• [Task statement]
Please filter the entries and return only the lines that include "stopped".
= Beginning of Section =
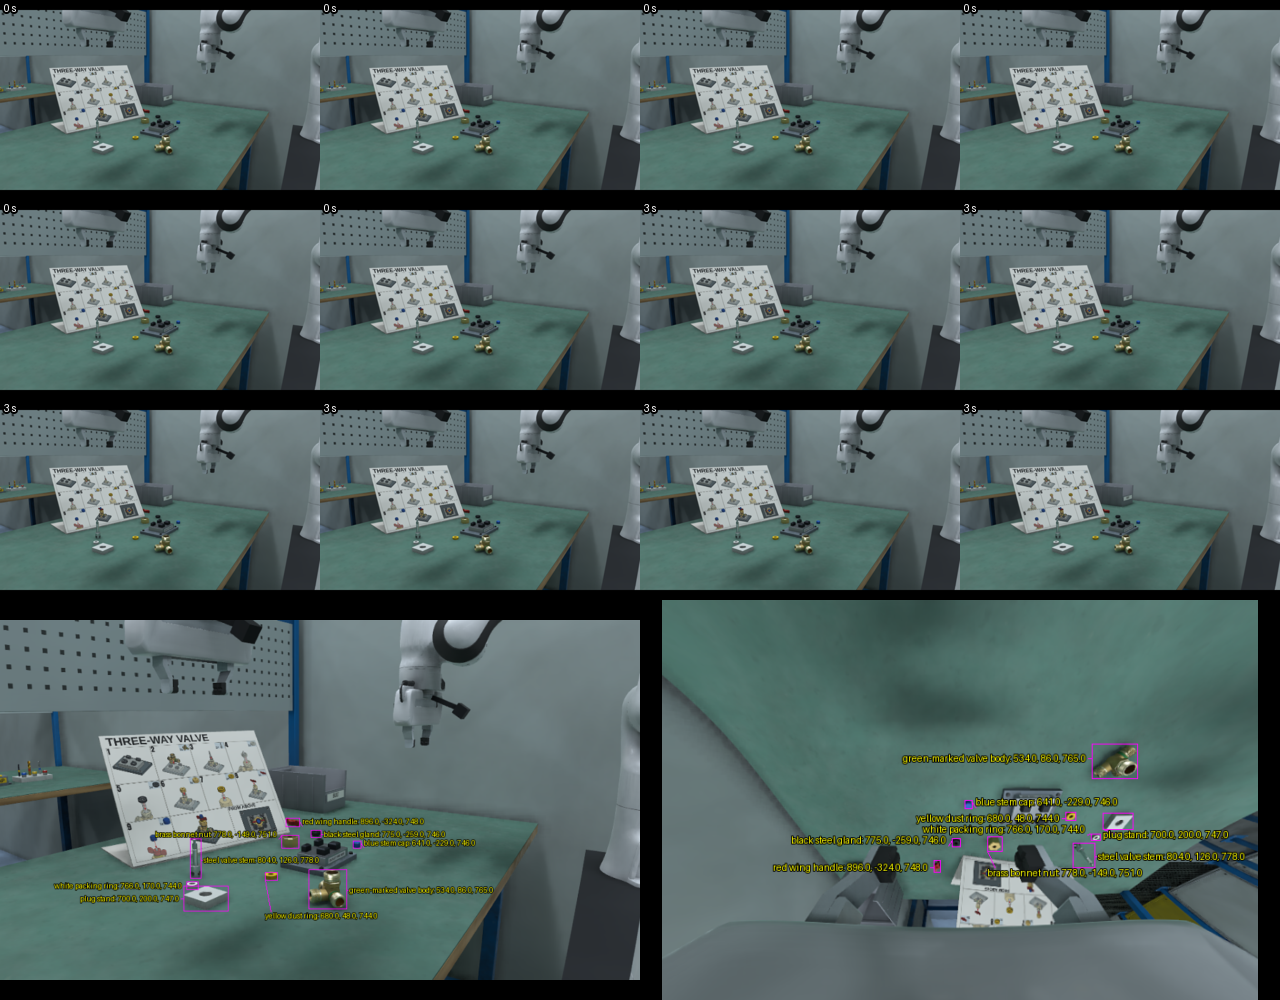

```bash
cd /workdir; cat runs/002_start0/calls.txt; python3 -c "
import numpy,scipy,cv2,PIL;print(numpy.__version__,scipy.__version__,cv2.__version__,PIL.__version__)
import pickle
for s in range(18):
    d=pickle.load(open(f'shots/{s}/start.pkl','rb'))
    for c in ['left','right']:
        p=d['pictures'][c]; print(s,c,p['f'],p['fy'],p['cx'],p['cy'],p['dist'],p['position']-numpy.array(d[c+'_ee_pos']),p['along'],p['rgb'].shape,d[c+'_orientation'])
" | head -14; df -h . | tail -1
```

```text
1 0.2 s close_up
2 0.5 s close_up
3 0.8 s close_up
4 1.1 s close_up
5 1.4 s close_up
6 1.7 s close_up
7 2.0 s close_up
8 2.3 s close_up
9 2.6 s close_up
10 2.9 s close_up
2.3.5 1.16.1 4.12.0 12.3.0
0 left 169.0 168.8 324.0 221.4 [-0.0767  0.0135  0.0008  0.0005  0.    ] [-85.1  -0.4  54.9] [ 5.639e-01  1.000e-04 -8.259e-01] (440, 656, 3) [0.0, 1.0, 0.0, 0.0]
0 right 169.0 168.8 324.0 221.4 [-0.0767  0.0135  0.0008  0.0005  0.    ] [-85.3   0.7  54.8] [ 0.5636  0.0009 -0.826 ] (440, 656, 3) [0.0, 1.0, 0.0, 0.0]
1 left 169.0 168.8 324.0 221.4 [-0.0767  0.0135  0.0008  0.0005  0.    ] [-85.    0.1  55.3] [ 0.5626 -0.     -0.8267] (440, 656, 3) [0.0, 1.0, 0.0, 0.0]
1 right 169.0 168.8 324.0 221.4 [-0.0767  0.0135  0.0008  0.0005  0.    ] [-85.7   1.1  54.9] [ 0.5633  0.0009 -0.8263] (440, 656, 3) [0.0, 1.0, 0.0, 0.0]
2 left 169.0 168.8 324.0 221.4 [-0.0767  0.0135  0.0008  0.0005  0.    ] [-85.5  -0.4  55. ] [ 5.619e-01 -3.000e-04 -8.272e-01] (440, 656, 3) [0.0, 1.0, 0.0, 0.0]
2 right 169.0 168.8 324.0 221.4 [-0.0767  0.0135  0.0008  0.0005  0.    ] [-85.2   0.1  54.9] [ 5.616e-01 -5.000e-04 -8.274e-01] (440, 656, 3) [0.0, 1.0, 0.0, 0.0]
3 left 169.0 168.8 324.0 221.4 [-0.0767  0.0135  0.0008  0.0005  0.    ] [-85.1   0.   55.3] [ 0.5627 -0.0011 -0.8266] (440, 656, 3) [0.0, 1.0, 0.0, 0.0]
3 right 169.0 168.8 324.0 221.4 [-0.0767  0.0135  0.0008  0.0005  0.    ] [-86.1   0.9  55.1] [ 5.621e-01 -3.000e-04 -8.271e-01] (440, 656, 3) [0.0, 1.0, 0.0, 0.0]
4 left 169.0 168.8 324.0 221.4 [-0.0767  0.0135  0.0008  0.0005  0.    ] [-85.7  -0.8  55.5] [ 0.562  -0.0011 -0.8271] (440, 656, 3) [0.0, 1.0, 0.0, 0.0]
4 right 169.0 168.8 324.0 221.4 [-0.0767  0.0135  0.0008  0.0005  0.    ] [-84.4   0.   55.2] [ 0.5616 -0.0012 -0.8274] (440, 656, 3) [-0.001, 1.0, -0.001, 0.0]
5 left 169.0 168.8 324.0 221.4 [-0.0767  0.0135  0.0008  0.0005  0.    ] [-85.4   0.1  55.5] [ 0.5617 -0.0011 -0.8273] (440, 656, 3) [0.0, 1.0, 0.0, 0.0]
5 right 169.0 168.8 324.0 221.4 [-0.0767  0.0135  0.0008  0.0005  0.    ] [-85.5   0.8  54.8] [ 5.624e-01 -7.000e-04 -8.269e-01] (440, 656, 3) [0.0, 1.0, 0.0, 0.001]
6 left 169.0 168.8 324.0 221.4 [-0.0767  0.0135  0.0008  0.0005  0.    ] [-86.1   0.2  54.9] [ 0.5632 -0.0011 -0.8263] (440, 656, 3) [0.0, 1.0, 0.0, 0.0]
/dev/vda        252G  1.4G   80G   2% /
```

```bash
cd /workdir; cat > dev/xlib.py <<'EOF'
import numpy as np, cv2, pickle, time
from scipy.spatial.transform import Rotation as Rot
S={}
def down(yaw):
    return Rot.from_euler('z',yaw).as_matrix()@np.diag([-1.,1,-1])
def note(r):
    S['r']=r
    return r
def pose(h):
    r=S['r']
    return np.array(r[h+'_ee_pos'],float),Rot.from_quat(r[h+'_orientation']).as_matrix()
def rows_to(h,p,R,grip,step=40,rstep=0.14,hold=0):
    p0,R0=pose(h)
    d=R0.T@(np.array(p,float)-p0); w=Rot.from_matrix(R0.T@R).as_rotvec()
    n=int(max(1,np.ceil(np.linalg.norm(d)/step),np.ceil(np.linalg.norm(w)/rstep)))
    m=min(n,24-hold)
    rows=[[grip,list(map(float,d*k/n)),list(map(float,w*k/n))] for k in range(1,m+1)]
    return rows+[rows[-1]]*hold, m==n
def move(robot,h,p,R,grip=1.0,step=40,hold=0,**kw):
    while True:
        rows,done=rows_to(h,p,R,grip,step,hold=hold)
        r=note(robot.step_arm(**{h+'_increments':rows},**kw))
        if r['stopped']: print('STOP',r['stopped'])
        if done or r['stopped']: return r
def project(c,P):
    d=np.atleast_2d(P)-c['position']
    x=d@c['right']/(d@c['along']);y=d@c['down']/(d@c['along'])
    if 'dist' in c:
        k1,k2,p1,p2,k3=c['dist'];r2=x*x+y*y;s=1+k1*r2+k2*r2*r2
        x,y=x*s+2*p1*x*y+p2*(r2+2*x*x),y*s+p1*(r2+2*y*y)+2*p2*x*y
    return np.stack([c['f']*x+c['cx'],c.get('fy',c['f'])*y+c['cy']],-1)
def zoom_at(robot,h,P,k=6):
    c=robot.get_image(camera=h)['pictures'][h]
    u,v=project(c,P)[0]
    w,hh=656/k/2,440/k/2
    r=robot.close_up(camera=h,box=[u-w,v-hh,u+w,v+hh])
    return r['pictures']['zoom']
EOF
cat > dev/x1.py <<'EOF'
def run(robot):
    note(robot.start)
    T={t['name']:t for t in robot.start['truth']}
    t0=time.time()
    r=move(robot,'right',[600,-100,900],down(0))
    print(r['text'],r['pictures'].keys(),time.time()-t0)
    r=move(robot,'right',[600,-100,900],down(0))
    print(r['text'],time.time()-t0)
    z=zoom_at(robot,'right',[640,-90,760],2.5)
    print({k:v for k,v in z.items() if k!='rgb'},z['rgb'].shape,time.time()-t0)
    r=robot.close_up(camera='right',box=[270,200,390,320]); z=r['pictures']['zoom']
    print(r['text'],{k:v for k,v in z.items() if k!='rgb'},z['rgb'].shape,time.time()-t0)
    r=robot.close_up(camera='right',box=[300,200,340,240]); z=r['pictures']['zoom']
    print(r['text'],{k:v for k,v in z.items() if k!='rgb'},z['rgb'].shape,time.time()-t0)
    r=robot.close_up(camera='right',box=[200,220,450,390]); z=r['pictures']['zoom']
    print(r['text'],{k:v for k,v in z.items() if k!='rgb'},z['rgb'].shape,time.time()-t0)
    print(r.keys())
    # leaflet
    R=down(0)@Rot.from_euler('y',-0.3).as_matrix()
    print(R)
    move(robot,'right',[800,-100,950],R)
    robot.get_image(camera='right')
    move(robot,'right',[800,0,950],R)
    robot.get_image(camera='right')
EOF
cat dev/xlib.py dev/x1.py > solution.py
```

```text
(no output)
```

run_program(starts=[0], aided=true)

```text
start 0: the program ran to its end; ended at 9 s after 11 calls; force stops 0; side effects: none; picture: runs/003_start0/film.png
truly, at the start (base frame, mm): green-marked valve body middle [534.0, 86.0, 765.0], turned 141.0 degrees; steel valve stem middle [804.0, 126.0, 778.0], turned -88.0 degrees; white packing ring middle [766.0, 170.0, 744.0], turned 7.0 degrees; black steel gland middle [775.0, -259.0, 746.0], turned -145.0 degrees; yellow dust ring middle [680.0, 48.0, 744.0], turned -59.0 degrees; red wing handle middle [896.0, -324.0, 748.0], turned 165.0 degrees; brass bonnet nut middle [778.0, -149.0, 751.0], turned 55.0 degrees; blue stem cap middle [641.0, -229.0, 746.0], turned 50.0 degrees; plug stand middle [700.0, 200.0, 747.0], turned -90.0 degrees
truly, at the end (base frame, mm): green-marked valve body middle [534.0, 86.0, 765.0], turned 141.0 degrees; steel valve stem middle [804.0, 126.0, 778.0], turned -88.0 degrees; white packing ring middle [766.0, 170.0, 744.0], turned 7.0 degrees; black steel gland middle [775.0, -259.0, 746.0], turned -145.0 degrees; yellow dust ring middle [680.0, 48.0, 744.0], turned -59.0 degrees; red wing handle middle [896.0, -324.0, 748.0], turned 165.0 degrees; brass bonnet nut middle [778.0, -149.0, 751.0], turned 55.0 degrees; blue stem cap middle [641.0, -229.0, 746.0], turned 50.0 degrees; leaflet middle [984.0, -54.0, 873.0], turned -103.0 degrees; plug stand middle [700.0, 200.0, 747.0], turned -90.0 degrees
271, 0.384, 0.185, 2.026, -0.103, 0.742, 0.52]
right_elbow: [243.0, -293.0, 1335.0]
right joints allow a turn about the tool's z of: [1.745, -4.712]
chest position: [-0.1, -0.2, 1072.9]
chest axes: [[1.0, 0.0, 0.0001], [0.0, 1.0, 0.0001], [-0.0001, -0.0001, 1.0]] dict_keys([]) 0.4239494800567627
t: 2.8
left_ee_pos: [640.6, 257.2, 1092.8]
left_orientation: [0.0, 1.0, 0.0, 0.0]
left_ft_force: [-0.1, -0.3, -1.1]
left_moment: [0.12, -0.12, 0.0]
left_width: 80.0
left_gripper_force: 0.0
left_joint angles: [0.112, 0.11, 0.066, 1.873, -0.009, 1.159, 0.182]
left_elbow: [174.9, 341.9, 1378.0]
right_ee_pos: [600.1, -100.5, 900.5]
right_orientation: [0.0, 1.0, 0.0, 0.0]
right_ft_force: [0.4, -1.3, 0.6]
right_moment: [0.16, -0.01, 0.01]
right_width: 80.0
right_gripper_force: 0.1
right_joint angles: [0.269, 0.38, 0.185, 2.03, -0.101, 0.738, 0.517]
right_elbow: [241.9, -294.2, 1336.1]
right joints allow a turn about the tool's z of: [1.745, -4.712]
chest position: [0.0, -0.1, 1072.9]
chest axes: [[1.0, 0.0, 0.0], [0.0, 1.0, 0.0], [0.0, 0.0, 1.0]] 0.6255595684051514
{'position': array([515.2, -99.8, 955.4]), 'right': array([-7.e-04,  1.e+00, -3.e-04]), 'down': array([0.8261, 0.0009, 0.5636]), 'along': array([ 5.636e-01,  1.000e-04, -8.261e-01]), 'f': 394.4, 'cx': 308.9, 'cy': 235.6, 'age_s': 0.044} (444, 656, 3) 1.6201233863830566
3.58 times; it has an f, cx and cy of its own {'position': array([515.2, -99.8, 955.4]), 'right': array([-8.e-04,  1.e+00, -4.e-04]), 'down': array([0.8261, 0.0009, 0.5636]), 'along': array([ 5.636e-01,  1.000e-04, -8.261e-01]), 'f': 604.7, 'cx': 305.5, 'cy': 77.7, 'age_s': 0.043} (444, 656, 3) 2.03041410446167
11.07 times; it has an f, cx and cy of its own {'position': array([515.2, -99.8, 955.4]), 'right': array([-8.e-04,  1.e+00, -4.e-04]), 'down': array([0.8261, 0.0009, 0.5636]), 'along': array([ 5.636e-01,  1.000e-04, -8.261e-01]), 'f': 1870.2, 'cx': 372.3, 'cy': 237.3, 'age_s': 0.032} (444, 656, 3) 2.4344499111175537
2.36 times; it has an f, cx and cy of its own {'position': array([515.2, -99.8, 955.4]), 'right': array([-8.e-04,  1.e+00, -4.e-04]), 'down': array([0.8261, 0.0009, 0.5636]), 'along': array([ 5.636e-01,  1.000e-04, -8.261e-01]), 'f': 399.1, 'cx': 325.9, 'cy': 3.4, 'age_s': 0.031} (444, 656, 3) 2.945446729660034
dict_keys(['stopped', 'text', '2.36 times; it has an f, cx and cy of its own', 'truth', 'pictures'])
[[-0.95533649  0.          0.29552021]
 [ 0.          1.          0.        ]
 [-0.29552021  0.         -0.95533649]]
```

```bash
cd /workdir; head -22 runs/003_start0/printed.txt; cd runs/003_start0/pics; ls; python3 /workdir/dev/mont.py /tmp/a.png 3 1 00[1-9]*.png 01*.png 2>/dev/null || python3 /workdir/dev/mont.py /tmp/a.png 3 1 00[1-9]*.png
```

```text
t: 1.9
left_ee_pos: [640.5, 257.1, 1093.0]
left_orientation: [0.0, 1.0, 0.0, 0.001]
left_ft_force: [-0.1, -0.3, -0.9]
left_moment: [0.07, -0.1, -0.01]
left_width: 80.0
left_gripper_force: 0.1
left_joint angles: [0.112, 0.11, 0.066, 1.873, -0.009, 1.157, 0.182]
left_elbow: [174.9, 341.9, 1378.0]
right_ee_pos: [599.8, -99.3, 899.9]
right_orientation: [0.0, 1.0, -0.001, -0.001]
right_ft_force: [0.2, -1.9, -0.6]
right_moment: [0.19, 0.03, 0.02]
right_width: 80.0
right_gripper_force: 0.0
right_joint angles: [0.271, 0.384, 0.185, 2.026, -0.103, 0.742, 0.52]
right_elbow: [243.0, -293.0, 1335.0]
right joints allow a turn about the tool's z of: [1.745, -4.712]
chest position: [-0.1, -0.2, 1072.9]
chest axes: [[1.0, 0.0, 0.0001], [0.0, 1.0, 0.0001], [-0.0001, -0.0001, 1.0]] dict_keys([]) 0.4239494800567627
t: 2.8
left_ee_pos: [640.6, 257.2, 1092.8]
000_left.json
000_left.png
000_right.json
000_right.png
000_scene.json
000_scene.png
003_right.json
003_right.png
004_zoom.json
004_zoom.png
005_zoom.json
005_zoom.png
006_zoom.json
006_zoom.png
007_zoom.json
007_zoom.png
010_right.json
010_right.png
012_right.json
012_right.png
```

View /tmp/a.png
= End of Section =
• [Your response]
        if r['stopped']: print('STOP',r['stopped'])
        if done or r['stopped']: return r
dict_keys(['stopped', 'text', '2.36 times; it has an f, cx and cy of its own', 'truth', 'pictures'])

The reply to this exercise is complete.